Раздражение в среде молодёжи нарастало, и даже появилось ощущение, что страна оказалась на грани революции, и, чтобы как-то разрядить напряжённую ситуацию, КГБ предложил организовать прослушивания московских любительских рок-коллективов, чтобы в дальнейшем создать организацию, подобную Ленинградскому рок-клубу. Прослушивания состоялись 13 и 14 апреля в помещении МДСТ на Большой Бронной.
О том, как шла подготовка к тем легендарным прослушиваниям, рассказывает Булат Мусурманкулов, в то время заведующий сектором любительских объединений Единого научно-методического центра Главного управления культуры исполкома Моссовета:
«Мне позвонил Володя Горлинский, который тогда работал в Московском доме самодеятельного творчества, и сказал:
– Слушай! Есть одна идея! Ансамбли эти всякие… Надо собраться и обсудить! Надо что-то с ними делать!
А с Горлинским до этого связался Юра Резниченко, директор молодёжного центра Московского горкома комсомола, который находился на улице Герцена… Кстати, в помещении этого центра снимали программу „Что? Где? Когда?”… По телевизору казалось, что это – шикарное помещение. А на самом деле – маленькая каморка! Стол с волчком в середине, вокруг стулья – и всё, и больше места не было. Народ, толкаясь, стоял вокруг…

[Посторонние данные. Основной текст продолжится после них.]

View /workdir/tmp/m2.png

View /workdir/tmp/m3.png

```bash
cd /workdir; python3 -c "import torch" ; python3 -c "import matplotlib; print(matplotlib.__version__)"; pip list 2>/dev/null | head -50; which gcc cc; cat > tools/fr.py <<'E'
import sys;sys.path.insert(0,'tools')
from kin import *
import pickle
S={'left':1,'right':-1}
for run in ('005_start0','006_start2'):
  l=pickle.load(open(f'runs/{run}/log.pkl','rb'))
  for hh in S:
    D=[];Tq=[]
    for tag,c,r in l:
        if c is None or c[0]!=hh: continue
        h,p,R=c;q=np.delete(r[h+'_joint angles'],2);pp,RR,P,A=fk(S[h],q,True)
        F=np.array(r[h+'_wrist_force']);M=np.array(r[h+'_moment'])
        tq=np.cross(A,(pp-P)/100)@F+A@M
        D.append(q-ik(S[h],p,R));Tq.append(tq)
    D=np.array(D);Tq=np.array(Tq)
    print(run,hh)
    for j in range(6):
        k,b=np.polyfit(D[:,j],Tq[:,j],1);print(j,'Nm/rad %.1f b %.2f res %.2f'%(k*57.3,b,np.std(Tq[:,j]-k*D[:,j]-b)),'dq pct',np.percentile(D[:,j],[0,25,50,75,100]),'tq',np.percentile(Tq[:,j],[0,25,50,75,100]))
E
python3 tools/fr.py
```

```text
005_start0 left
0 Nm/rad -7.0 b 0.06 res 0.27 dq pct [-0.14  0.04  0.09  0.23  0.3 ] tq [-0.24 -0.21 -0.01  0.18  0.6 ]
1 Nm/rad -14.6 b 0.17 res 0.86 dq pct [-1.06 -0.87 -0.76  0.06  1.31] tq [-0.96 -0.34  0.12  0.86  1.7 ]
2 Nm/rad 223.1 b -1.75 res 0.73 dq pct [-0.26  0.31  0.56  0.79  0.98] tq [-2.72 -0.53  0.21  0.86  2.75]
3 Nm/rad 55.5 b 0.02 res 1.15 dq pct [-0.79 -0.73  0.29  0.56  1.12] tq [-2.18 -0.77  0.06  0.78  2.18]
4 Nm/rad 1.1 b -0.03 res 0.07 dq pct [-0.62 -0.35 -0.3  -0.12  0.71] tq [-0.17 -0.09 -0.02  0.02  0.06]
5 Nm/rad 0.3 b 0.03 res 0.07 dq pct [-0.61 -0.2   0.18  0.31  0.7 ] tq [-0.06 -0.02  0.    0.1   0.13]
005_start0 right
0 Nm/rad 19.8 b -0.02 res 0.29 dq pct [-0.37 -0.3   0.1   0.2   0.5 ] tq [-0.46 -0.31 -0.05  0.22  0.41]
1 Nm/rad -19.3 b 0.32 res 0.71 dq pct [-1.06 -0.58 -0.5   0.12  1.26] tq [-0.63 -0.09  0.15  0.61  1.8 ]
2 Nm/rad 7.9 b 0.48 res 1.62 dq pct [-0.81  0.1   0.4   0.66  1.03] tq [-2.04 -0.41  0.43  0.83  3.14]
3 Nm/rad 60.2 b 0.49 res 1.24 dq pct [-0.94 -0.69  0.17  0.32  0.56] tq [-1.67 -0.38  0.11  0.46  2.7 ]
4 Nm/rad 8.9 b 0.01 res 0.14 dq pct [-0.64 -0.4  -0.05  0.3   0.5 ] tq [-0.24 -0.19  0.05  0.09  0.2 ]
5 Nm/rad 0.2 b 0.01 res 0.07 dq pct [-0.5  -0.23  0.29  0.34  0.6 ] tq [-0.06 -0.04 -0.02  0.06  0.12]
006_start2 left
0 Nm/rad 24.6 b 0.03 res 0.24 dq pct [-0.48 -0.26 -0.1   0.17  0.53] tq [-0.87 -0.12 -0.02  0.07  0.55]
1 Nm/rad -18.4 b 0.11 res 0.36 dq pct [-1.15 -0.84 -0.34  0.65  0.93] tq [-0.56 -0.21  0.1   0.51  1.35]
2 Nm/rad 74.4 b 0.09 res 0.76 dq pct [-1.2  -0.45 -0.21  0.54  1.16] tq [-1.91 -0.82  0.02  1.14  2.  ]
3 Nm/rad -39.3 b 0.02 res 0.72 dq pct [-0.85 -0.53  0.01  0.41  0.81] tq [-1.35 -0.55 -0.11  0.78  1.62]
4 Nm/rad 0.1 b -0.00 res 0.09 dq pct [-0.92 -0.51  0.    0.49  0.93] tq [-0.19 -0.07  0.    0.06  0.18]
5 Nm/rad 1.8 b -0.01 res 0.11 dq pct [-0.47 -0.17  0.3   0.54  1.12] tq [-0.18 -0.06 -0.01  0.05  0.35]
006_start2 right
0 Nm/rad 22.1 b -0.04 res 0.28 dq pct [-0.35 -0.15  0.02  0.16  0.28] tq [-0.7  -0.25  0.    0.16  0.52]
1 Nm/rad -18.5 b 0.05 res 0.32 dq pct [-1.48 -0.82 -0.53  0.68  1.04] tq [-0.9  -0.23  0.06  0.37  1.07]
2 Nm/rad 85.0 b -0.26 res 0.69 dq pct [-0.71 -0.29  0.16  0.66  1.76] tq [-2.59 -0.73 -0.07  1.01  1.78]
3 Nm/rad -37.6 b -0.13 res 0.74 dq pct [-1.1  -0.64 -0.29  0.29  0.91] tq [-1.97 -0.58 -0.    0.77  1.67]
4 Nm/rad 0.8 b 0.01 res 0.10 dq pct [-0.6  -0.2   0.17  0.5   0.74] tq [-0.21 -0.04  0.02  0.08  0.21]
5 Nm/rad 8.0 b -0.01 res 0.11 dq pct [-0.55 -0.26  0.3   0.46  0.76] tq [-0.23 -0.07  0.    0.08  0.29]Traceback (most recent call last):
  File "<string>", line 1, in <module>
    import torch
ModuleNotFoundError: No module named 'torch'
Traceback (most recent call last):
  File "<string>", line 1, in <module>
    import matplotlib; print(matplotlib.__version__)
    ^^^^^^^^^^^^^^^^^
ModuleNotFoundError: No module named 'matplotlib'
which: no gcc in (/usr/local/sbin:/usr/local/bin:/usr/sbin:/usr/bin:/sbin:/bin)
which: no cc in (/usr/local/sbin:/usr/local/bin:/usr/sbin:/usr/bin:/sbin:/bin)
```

Про Резниченко говорили, что он был связан с КГБ. Поэтому и эту идею ему, скорее всего, подали гэбэшники, которым надоело гоняться по концертам и отслеживать рокеров. Видимо, они на это затрачивали слишком много усилий, много времени, а им хотелось, чтобы всё было под боком. И они дали команду: „Соберите! Уговорите! Пусть дают нормальные концерты! Всё равно же они дают концерты, так пусть выступают нормально, без боязни. А мы будем следить…” И они следили…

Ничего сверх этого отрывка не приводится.